After the family moved from Turku to Pedersöre in 1861, Heikel and her father founded a school for the deaf the same year on the rectory property at his expense; her sister also taught there. According to Dövas Församlingsblad, "Anna and her sister Selma were responsible for teaching in the beginning before a deaf teacher, Lorentz Eklund, was hired. Anna then also served as director of the school." The school was visited by Alopaeus a year later, who noted a great need in the area. Around this time, Heikel and her brother Viktor also studied folk schools in Stockholm. A separate building was built in 1863; the school's operations were also taken over by the state that year.
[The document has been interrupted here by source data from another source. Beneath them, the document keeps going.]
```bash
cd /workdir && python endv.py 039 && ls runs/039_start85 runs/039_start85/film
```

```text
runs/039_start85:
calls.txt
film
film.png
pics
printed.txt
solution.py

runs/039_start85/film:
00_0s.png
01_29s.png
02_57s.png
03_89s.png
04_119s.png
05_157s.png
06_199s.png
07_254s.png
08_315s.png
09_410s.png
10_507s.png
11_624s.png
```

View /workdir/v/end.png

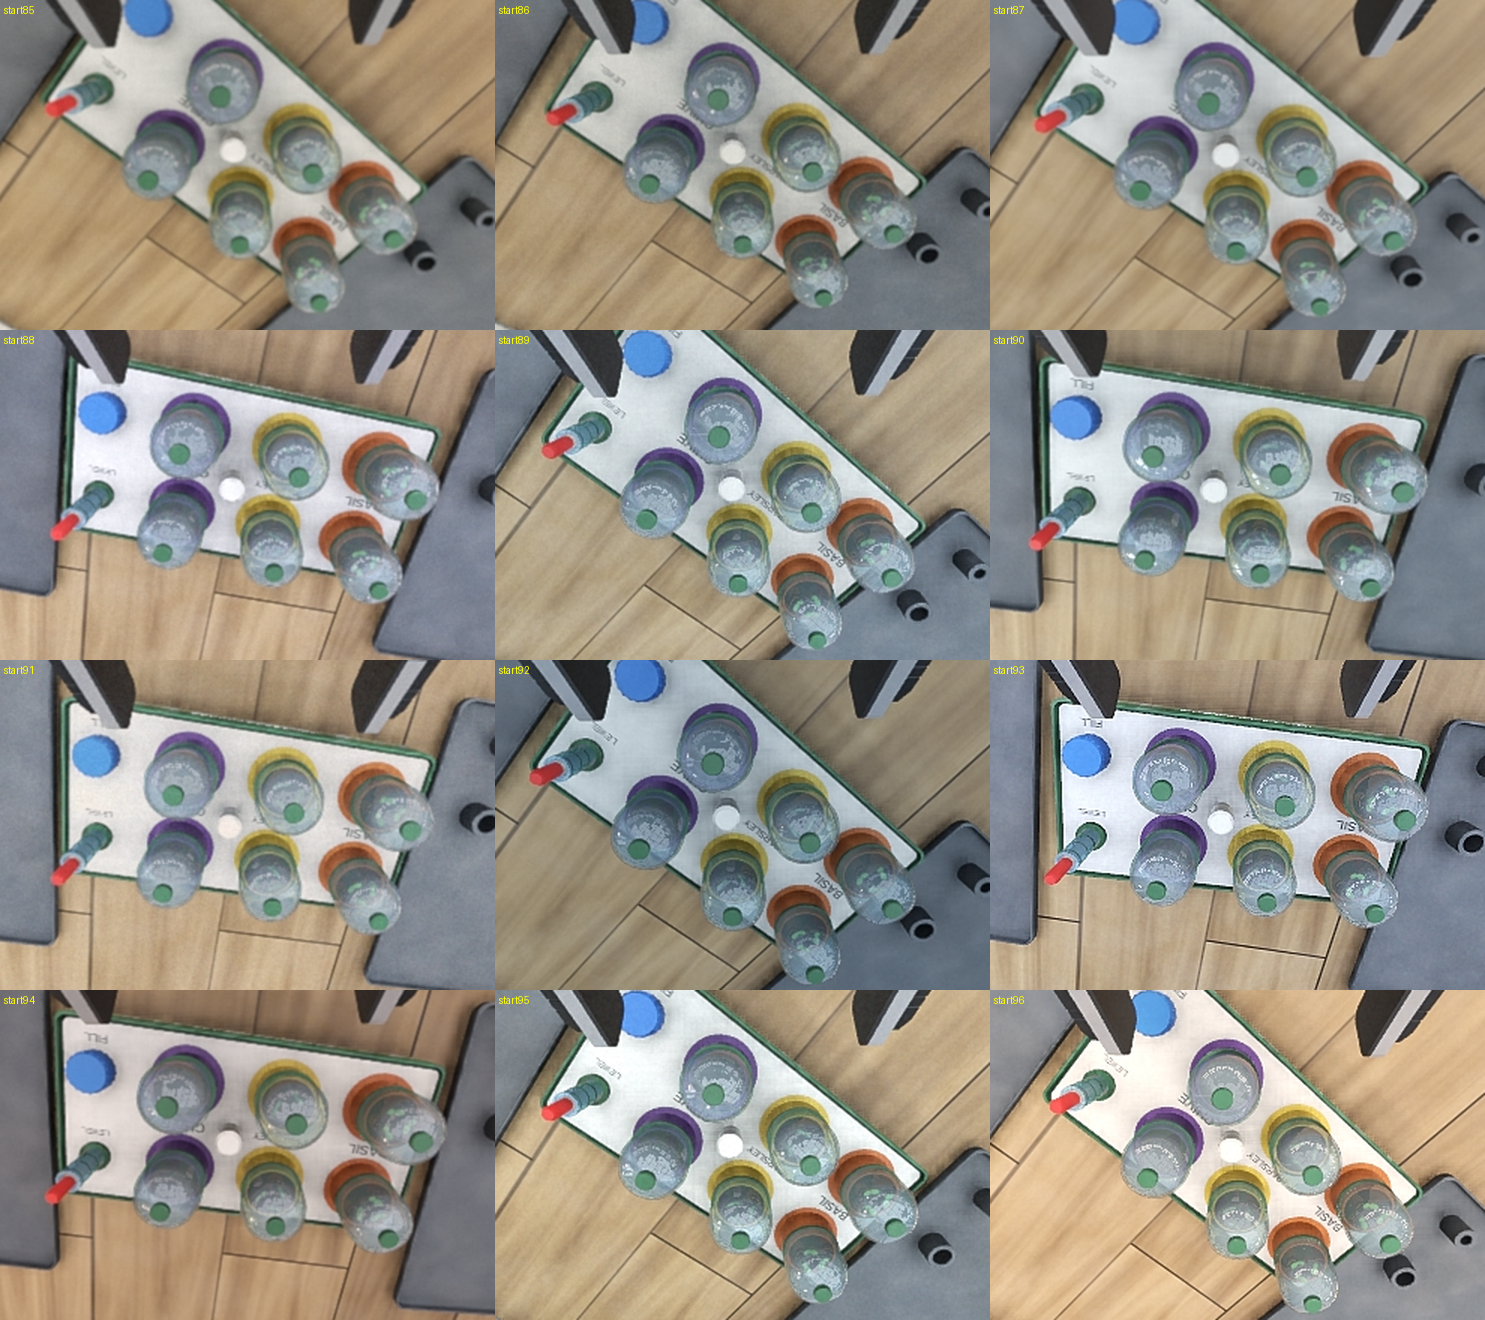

The school had over one hundred students in the early 1880s. Due to a lack of space, it was moved to nearby Jakobstad in 1887 and became a boarding school. The school was eventually closed in 1932.

=== Educational methods ===
Along with the school for the deaf in Porvoo (Borgå), which operated from 1846 to 1991, it was one of two schools for the deaf for the Swedish-speaking minority in Finland. At a time when oralism was common in deaf education, Heikel did not support its use but rather supported the use of sign language. The school in Jakobstad (Pietarsaari) took in students from the school in Porvoo who had not learned spoken Swedish. There they were educated in Finland-Swedish sign language and written Swedish.

== Contribution to the Baptist movement ==
Together with her family and others, Heikel played a central role in the beginnings of the Baptist movement in Finland. At the time, all religious gatherings outside of those of the Evangelical Lutheran Church of Finland were forbidden by the Conventicle Act, "used to restrict the pietistic revival movements in Finland".

In 1859, a number of members of the growing Baptist movement in Åland faced hearings in front of the Bishop's Chapter at the Turku Cathedral. Among the Lutheran clergy present was Henrik Heikel, who took an interest in the Baptists' beliefs and spoke to them to learn more, although he did not convert. After moving to Pedersöre in 1860, the Heikel family maintained a connection with the Baptists in Åland. After Henrik Heikel's death in 1867, both Anna and her brother Viktor were baptized in Stockholm by Anders Wiberg; Netta was also baptized. After her return, she began to hold meetings and share material on Baptist teachings. Heikel and her circles were influenced by the teachings of Carl Olof Rosenius and the Nyevangelism (lit. 'New Evangelism') movement.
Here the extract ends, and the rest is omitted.